There is no connection with similarly titled works by Larry Gonick, but the Cartoon History of Rock’n’Roll shares an informative and iconoclastic approach to subject matter, and is equally impressive.

Starting with the sepia-tinted crooning era of the early 1950s Michael Sadler and Dominique Farran move forward to the earliest days of rock offering not just biographies of artists, but an investigation of their wider influence on mainstream culture. This is framed within the vibrant context of a bunch of cartoon cats putting together a book for a demanding publisher.

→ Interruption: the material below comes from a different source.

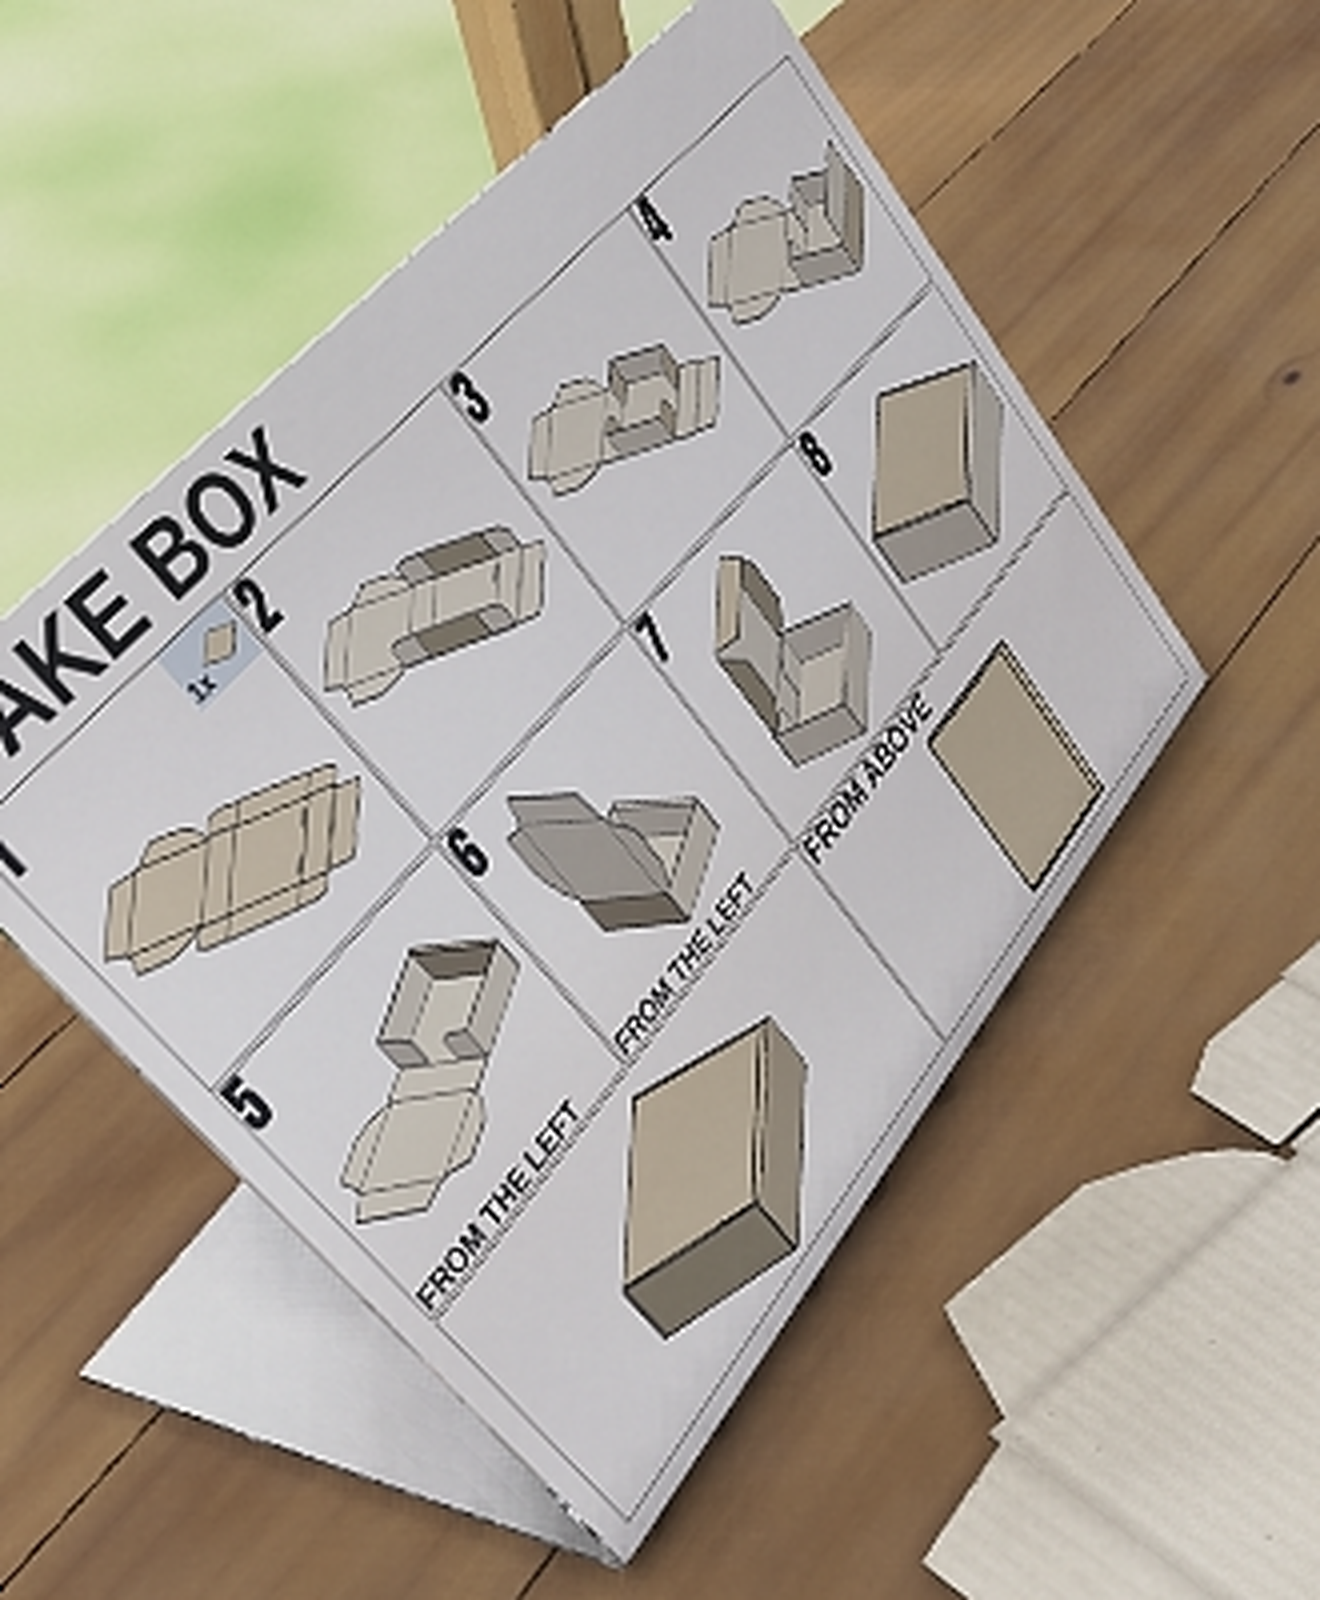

Lacking the benefit of contemporary interviews, it’s difficult to know how many of Serge Dutfoy’s startling visual interpretations are conceived by the writing team. Whoever’s responsible, the ideas abound. A page dedicated to Mick Jagger depicts him as Gulliver constrained by the Lilliputians and opposite we have British music’s invasion of the USA in the wake of the Beatles illustrated as the Bayeux Tapestry. The imaginative stunt of the Sex Pistols signing their contract in front of Buckingham Palace is punk Bash Street Kids on the rampage, and Elvis is the king on his throne, resplendent in pink with his manager skulking behind and a massive jar of peanut butter on a plinth to his left. Dutfoy’s likenesses aren’t always the most coherent, but they succeed where it counts. His overall style meshes the American underground cartooning – he manages a decent Robert Crumb pastiche – with its later French counterpart, and there’s a gag density throughout.

Considering the authors have fewer than a hundred story pages at their disposal it’s a considerable achievement to have covered as much as they have. The title specifies rock and roll, yet their definition is a broad church that encompasses soul, disco, and folk, although for a book published in 1986 hip hop receives short shrift.

A narrative that’s been perpetuated from the start with the benefit of hindsight rather falls to pieces in the final pages as the authors have to make stabs at which artists may sustain a reputation. So turn the page from Prince, Madonna and Kate Bush and there are illustrations of Bronski Beat, Sade and Mari Wilson.

A decades long consignment to the mists of time is an unfair fate for what at the time was a constructively ambitious and imaginative graphic novel. It’s well deserving of another look. Used copies are cheap. Like music? Give it a punt.